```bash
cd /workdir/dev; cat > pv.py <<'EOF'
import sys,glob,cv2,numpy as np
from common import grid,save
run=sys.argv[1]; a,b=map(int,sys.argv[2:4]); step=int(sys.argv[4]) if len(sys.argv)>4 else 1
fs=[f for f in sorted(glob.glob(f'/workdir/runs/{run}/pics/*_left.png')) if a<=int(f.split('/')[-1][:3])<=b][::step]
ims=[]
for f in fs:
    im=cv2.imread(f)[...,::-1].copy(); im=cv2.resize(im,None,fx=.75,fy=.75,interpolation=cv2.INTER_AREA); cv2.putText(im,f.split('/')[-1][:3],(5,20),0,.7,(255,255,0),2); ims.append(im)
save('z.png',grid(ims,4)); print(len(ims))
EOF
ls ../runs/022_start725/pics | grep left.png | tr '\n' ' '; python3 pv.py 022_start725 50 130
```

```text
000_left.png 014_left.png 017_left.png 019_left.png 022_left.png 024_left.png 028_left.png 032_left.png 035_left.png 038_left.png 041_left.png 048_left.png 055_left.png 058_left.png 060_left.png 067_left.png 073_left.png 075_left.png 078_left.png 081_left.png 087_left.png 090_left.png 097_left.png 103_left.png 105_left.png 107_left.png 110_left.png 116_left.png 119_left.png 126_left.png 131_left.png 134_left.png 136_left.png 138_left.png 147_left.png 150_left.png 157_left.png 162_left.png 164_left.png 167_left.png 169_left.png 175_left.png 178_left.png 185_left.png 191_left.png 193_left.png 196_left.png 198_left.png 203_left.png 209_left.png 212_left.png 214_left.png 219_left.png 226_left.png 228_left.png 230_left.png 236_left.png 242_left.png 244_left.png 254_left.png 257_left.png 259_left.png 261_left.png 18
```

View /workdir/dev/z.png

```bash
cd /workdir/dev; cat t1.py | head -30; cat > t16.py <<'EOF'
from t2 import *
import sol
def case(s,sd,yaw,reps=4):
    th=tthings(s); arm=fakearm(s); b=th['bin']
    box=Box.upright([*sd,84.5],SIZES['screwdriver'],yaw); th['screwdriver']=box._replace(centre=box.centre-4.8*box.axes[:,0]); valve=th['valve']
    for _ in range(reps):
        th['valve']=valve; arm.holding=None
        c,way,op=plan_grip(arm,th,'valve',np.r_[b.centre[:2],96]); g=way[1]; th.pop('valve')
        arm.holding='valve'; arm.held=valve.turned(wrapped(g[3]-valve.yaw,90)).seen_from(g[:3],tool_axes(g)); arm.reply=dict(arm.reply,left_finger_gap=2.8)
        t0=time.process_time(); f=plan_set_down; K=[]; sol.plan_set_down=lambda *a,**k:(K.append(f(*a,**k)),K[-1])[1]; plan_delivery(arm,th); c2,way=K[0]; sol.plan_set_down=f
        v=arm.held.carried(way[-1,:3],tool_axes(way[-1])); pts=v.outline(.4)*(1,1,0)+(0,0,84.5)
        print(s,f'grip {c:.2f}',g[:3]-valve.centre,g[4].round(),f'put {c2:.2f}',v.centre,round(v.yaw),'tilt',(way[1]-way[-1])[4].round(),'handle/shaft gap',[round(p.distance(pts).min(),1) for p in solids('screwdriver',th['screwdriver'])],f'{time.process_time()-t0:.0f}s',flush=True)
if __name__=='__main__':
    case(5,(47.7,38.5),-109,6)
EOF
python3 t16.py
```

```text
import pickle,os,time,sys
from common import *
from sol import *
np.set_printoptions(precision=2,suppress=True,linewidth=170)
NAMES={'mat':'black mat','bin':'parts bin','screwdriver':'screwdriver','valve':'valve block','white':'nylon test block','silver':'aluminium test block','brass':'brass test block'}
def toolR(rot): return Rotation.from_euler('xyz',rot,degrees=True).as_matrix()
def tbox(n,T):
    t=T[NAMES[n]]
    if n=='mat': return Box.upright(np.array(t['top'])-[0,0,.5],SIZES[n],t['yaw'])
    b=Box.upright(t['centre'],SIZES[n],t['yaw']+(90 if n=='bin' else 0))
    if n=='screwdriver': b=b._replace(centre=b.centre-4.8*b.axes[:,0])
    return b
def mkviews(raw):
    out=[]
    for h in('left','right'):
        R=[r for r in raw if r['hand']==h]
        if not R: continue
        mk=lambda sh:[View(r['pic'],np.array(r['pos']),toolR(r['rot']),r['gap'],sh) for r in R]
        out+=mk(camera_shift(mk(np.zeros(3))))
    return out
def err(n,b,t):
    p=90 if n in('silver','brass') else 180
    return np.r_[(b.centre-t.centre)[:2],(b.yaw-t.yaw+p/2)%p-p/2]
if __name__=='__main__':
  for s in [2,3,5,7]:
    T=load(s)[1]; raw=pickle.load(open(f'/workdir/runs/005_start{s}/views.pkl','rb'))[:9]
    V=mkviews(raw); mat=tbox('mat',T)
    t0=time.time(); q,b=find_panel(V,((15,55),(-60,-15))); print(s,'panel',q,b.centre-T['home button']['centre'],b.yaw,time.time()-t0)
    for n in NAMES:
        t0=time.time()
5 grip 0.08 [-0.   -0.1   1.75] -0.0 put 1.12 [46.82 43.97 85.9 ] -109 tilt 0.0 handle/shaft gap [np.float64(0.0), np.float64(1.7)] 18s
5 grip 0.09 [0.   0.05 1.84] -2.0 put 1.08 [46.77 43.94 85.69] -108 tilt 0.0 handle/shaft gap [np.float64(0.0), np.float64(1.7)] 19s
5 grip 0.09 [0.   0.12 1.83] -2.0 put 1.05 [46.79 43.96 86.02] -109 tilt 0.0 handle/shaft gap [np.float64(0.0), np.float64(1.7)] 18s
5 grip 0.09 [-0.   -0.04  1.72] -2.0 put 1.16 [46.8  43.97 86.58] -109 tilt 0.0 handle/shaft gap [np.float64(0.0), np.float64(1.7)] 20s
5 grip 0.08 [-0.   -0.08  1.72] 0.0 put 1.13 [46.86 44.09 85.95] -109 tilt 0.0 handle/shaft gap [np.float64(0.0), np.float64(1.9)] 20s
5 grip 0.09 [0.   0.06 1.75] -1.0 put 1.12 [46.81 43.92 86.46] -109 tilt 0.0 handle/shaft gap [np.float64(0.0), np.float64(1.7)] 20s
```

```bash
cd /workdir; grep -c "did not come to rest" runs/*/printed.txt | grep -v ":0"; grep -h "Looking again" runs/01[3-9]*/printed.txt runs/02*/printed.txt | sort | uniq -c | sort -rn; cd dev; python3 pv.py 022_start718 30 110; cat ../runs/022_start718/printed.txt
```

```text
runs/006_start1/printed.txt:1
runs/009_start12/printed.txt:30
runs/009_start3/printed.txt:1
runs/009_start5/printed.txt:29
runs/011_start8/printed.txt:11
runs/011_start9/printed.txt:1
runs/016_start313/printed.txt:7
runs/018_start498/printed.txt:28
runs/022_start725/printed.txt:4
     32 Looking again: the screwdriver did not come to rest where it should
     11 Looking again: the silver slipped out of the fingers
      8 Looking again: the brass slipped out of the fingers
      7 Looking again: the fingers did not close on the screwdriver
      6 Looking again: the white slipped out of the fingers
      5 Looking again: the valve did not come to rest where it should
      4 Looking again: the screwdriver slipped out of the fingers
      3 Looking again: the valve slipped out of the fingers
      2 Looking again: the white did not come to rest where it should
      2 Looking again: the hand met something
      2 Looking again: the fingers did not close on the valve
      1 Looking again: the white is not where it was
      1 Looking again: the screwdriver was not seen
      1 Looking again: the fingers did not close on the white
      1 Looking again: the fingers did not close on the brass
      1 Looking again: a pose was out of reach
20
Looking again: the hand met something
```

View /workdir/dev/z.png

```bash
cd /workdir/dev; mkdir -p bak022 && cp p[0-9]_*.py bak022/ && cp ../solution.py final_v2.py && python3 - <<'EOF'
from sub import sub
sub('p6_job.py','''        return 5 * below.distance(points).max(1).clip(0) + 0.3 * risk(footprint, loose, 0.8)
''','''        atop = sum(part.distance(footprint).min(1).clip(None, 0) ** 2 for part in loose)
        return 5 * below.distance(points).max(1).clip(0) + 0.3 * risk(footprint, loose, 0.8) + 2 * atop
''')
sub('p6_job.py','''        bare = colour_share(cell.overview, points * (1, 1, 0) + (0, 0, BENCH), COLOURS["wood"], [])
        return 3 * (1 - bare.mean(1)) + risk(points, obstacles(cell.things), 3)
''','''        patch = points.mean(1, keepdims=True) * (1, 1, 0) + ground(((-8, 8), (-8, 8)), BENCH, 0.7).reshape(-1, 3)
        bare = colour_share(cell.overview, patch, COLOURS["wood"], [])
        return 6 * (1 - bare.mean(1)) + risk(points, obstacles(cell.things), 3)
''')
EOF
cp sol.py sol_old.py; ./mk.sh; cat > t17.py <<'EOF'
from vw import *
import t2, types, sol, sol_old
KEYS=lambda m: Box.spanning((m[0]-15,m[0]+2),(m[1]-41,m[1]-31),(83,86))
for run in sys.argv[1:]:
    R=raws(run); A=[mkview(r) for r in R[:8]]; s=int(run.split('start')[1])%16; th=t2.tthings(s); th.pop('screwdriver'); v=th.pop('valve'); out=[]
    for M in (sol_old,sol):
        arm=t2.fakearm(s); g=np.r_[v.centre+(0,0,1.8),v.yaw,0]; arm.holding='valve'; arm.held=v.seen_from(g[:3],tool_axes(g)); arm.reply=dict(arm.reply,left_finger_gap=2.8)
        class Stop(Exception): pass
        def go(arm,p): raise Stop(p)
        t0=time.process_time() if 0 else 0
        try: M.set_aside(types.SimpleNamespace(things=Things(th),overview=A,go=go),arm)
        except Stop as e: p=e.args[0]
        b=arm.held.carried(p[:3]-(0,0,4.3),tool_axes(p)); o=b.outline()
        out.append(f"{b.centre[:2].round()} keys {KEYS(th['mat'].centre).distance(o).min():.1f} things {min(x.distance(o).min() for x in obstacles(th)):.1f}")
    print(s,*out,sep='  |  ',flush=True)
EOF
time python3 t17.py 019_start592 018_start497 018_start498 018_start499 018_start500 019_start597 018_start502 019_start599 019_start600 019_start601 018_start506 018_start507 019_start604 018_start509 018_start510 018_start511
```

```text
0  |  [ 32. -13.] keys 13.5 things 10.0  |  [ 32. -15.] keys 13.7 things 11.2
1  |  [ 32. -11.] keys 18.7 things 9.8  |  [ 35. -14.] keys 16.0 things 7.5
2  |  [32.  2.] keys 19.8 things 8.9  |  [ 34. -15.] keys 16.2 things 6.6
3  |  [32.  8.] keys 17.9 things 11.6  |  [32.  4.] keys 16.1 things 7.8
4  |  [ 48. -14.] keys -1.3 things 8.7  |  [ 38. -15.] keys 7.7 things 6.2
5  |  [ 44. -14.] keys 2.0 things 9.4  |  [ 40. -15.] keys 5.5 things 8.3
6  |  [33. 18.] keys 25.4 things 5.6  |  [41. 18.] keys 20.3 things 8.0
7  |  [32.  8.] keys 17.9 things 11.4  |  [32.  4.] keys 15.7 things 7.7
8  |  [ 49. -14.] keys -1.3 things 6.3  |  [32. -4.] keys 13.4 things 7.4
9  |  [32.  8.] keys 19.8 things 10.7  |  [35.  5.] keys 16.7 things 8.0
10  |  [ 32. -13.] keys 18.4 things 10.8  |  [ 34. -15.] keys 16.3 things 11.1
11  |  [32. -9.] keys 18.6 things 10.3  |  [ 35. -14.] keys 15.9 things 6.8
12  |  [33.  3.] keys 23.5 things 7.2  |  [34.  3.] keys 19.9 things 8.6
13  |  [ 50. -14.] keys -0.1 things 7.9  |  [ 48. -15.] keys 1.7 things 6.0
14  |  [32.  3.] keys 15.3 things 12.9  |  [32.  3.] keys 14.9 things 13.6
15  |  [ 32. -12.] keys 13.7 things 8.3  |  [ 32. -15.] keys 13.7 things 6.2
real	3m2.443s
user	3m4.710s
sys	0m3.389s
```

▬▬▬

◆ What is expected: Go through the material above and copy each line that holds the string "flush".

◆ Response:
        print(s,f'grip {c:.2f}',g[:3]-valve.centre,g[4].round(),f'put {c2:.2f}',v.centre,round(v.yaw),'tilt',(way[1]-way[-1])[4].round(),'handle/shaft gap',[round(p.distance(pts).min(),1) for p in solids('screwdriver',th['screwdriver'])],f'{time.process_time()-t0:.0f}s',flush=True)
    print(s,*out,sep='  |  ',flush=True)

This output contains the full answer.